マイナーチェンジでガラリと変わったクルマたち

 クルマは新車が出たあと、新車発表時に間に合わなかった部分、そして時代に合わせたアップデート、進化のためのマイナーチェンジを行うのが通例になっている。しかし、だ。マイナーチェンジと称しながら、中身はフルモデルチェンジに近い内容になっていることもある。ここではその代表例をいくつか紹介したい。

 まずは三菱デリカD:5だ。現行モデルはもとを辿れば2007年に登場。根強い人気で延々と生産されてきたのだが、自動車界衝撃のマイチェンが行われたのが2019年だ。

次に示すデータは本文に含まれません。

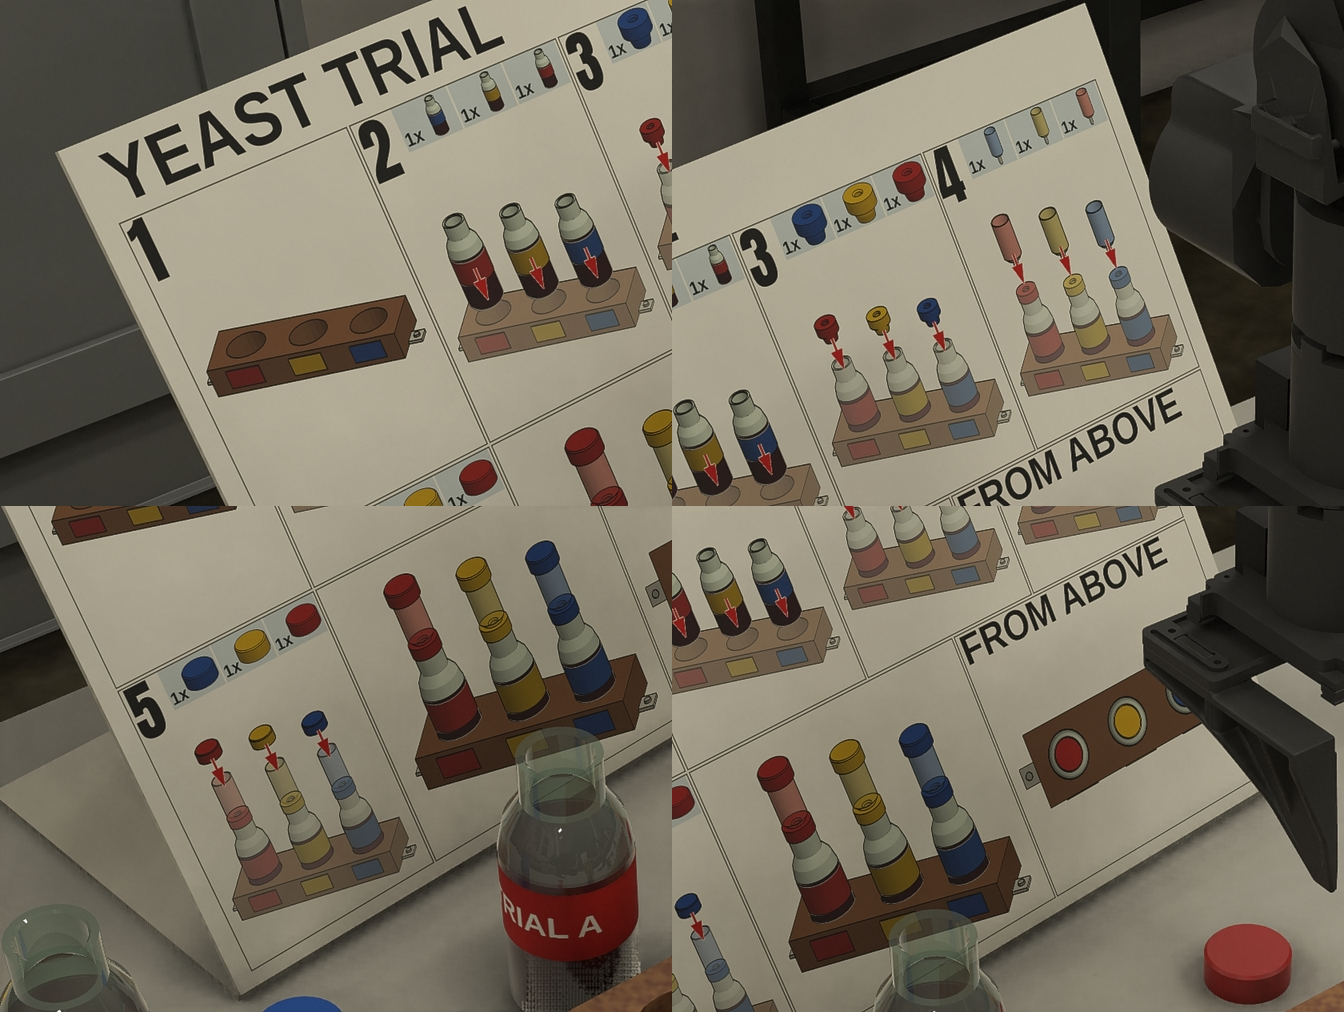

 基本骨格、3列シートパッケージはそのままだが、発売当初は賛否両論あったダイナミックシールド採用の強烈な面構えが与えられ、駆動方式は4WDに(以前は2WDもあった)、パワーユニットは2.2リッターコモンレール式DI-Dインタークーラー付きクリーンデイーゼルターボのみに統一され、組み合わされるミッションはいきなりの8速ワイドレンジATとなっている。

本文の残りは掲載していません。